Lema «No a una Suiza de 10 millones», en Aarberg
Los suizos rechazan limitar su población en diez millones y frenan las reformas en inmigración
El objetivo formal de la iniciativa, que ha sido objeto de un arduo debate a nivel nacional, era evitar que la población del país sobrepase los diez millones de personas en 2050
Los suizos han rechazado este domingo en referéndum la iniciativa «No a una Suiza de diez millones», que planteaba imponer medidas para frenar el crecimiento demográfico –principalmente a través de más restricciones a la inmigración y al derecho al asilo– si antes de 2050 el país llegaba a los 9,5 millones de habitantes.

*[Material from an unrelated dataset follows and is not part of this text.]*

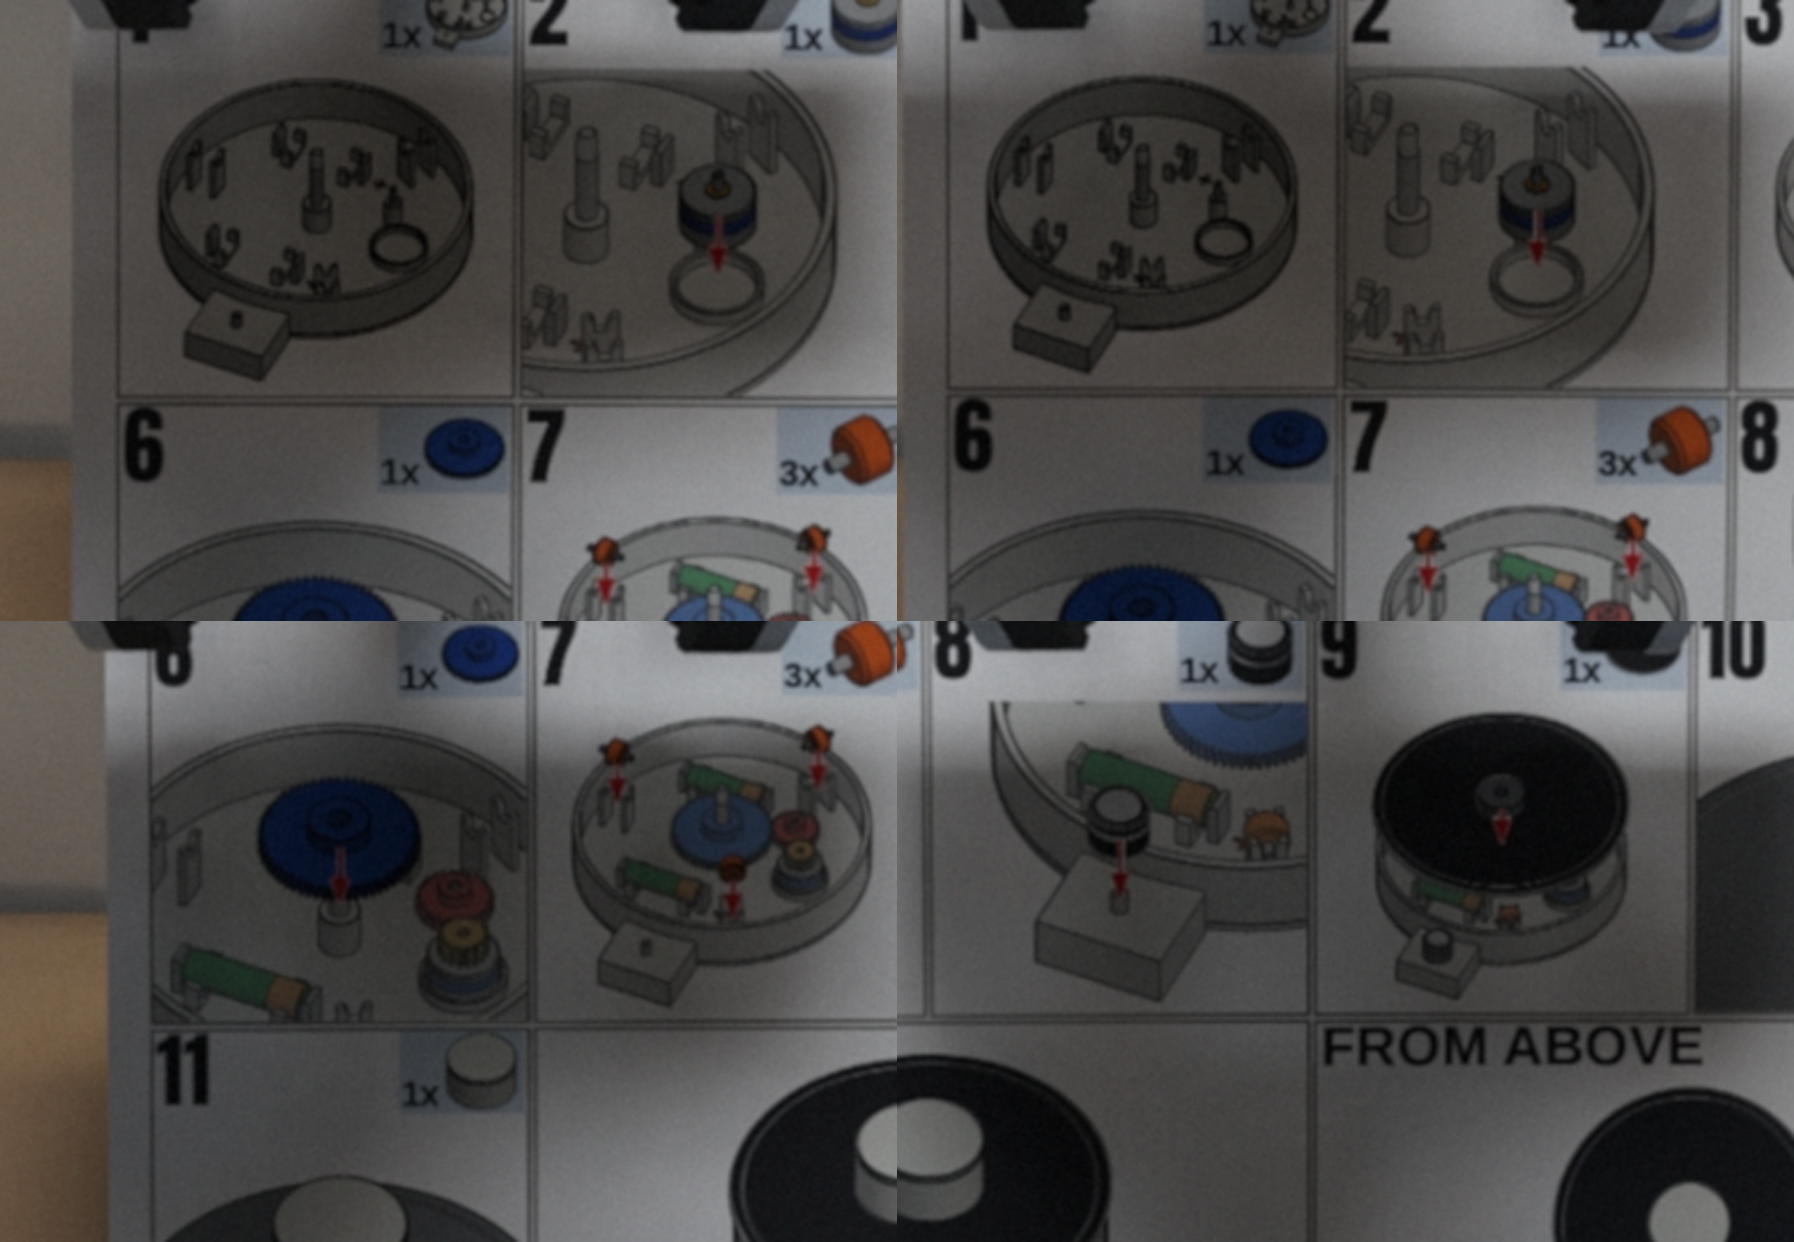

Propuesta y defendida por el partido Unión Democrática de Centro (UDC), un 55 % de votantes se han opuesto a la iniciativa frente a un 45 % que ha votado a favor. La participación ha superado el 55 %, muy por encima de la media habitual, que suele situarse en el 48 %.
Suiza experimenta uno de los crecimientos demográficos más rápidos de Europa Occidental: pasó de 7,3 millones de habitantes en 2002 a más de 9,1 millones en 2026, un aumento de casi el 25 % en 24 años.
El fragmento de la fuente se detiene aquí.